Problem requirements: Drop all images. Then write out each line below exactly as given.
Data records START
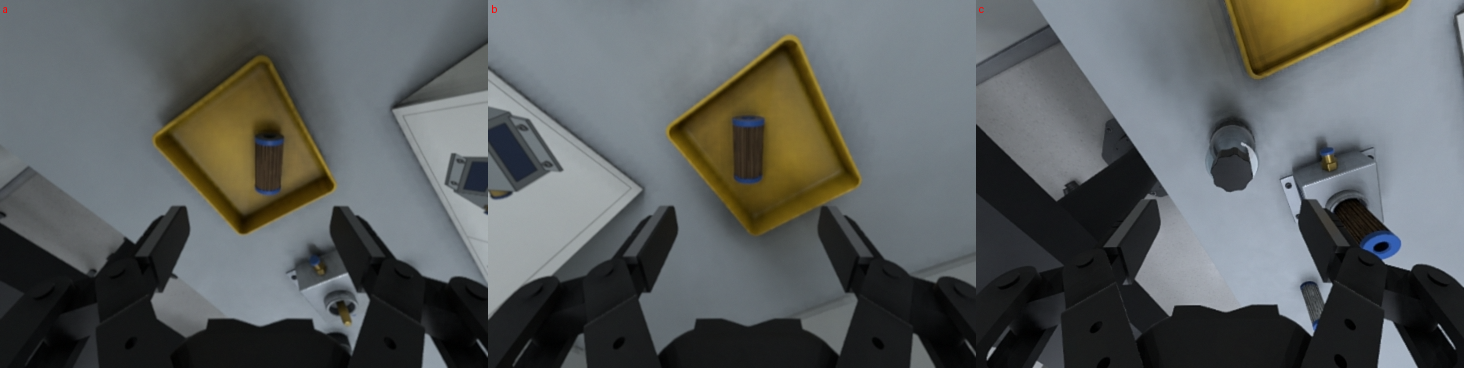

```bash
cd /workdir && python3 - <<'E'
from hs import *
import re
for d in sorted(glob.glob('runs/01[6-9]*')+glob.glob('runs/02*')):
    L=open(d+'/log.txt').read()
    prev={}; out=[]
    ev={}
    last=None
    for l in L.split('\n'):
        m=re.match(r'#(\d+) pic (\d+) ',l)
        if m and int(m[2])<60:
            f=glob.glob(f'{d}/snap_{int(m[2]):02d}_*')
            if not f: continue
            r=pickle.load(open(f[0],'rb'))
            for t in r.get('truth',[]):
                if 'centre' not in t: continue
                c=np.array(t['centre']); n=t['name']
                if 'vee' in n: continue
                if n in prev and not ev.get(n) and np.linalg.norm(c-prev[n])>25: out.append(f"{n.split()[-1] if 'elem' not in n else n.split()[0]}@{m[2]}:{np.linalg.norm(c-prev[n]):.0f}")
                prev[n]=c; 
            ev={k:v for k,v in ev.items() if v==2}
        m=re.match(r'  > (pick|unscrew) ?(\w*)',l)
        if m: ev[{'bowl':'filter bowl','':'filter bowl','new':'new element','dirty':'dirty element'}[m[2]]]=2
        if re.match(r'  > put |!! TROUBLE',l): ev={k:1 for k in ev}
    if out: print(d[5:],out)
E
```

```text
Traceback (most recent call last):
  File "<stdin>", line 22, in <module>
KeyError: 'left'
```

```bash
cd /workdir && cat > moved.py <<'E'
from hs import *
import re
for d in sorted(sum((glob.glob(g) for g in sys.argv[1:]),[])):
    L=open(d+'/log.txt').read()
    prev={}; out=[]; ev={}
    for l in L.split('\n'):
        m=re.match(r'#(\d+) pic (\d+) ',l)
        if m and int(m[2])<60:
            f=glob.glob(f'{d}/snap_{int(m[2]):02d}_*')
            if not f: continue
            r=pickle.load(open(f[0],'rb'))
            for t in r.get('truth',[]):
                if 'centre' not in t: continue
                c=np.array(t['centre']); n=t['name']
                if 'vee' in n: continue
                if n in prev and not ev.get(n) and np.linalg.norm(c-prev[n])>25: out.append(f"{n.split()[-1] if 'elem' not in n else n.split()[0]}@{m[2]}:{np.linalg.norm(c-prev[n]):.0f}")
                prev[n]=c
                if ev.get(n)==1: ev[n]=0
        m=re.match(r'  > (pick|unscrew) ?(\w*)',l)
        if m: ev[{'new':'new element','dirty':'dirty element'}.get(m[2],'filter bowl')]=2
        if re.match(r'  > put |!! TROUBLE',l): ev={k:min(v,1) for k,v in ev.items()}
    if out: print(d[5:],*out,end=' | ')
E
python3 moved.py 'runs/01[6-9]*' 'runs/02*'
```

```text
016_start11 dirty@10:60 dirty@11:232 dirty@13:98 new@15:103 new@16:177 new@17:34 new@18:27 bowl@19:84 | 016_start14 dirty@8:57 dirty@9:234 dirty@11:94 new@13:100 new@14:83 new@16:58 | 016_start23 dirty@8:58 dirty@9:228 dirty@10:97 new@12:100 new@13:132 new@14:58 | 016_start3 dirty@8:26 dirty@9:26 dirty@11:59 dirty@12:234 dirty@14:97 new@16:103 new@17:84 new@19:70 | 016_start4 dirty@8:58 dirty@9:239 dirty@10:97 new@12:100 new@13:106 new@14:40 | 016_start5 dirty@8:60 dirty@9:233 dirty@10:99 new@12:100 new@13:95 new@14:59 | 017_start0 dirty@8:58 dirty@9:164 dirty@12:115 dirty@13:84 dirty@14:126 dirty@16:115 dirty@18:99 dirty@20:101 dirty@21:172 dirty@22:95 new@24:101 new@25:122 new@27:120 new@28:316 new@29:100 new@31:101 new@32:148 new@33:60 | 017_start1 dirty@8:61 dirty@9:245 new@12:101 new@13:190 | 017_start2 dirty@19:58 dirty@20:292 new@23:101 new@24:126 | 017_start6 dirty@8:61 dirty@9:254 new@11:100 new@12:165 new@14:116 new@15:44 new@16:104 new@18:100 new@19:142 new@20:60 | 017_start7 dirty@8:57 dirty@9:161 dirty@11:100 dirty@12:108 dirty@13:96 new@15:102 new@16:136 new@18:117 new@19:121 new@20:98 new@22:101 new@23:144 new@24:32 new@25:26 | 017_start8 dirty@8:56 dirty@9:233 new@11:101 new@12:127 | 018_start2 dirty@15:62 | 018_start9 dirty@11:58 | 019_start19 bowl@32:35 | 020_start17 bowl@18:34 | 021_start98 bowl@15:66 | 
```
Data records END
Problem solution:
```bash
cd /workdir && python3 - <<'E'
from hs import *
import re
for d in sorted(glob.glob('runs/01[6-9]*')+glob.glob('runs/02*')):
    L=open(d+'/log.txt').read()
    prev={}; out=[]
    ev={}
    last=None
    for l in L.split('\n'):
        m=re.match(r'#(\d+) pic (\d+) ',l)
        if m and int(m[2])<60:
            f=glob.glob(f'{d}/snap_{int(m[2]):02d}_*')
            if not f: continue
            r=pickle.load(open(f[0],'rb'))
            for t in r.get('truth',[]):
                if 'centre' not in t: continue
                c=np.array(t['centre']); n=t['name']
                if 'vee' in n: continue
                if n in prev and not ev.get(n) and np.linalg.norm(c-prev[n])>25: out.append(f"{n.split()[-1] if 'elem' not in n else n.split()[0]}@{m[2]}:{np.linalg.norm(c-prev[n]):.0f}")
                prev[n]=c; 
            ev={k:v for k,v in ev.items() if v==2}
        m=re.match(r'  > (pick|unscrew) ?(\w*)',l)
        if m: ev[{'bowl':'filter bowl','':'filter bowl','new':'new element','dirty':'dirty element'}[m[2]]]=2
        if re.match(r'  > put |!! TROUBLE',l): ev={k:1 for k in ev}
    if out: print(d[5:],out)
E
```

```text
Traceback (most recent call last):
  File "<stdin>", line 22, in <module>
KeyError: 'left'
```

```bash
cd /workdir && cat > moved.py <<'E'
from hs import *
import re
for d in sorted(sum((glob.glob(g) for g in sys.argv[1:]),[])):
    L=open(d+'/log.txt').read()
    prev={}; out=[]; ev={}
    for l in L.split('\n'):
        m=re.match(r'#(\d+) pic (\d+) ',l)
        if m and int(m[2])<60:
            f=glob.glob(f'{d}/snap_{int(m[2]):02d}_*')
            if not f: continue
            r=pickle.load(open(f[0],'rb'))
            for t in r.get('truth',[]):
                if 'centre' not in t: continue
                c=np.array(t['centre']); n=t['name']
                if 'vee' in n: continue
                if n in prev and not ev.get(n) and np.linalg.norm(c-prev[n])>25: out.append(f"{n.split()[-1] if 'elem' not in n else n.split()[0]}@{m[2]}:{np.linalg.norm(c-prev[n]):.0f}")
                prev[n]=c
                if ev.get(n)==1: ev[n]=0
        m=re.match(r'  > (pick|unscrew) ?(\w*)',l)
        if m: ev[{'new':'new element','dirty':'dirty element'}.get(m[2],'filter bowl')]=2
        if re.match(r'  > put |!! TROUBLE',l): ev={k:min(v,1) for k,v in ev.items()}
    if out: print(d[5:],*out,end=' | ')
E
python3 moved.py 'runs/01[6-9]*' 'runs/02*'
```

```text
016_start11 dirty@10:60 dirty@11:232 dirty@13:98 new@15:103 new@16:177 new@17:34 new@18:27 bowl@19:84 | 016_start14 dirty@8:57 dirty@9:234 dirty@11:94 new@13:100 new@14:83 new@16:58 | 016_start23 dirty@8:58 dirty@9:228 dirty@10:97 new@12:100 new@13:132 new@14:58 | 016_start3 dirty@8:26 dirty@9:26 dirty@11:59 dirty@12:234 dirty@14:97 new@16:103 new@17:84 new@19:70 | 016_start4 dirty@8:58 dirty@9:239 dirty@10:97 new@12:100 new@13:106 new@14:40 | 016_start5 dirty@8:60 dirty@9:233 dirty@10:99 new@12:100 new@13:95 new@14:59 | 017_start0 dirty@8:58 dirty@9:164 dirty@12:115 dirty@13:84 dirty@14:126 dirty@16:115 dirty@18:99 dirty@20:101 dirty@21:172 dirty@22:95 new@24:101 new@25:122 new@27:120 new@28:316 new@29:100 new@31:101 new@32:148 new@33:60 | 017_start1 dirty@8:61 dirty@9:245 new@12:101 new@13:190 | 017_start2 dirty@19:58 dirty@20:292 new@23:101 new@24:126 | 017_start6 dirty@8:61 dirty@9:254 new@11:100 new@12:165 new@14:116 new@15:44 new@16:104 new@18:100 new@19:142 new@20:60 | 017_start7 dirty@8:57 dirty@9:161 dirty@11:100 dirty@12:108 dirty@13:96 new@15:102 new@16:136 new@18:117 new@19:121 new@20:98 new@22:101 new@23:144 new@24:32 new@25:26 | 017_start8 dirty@8:56 dirty@9:233 new@11:101 new@12:127 | 018_start2 dirty@15:62 | 018_start9 dirty@11:58 | 019_start19 bowl@32:35 | 020_start17 bowl@18:34 | 021_start98 bowl@15:66 | 
```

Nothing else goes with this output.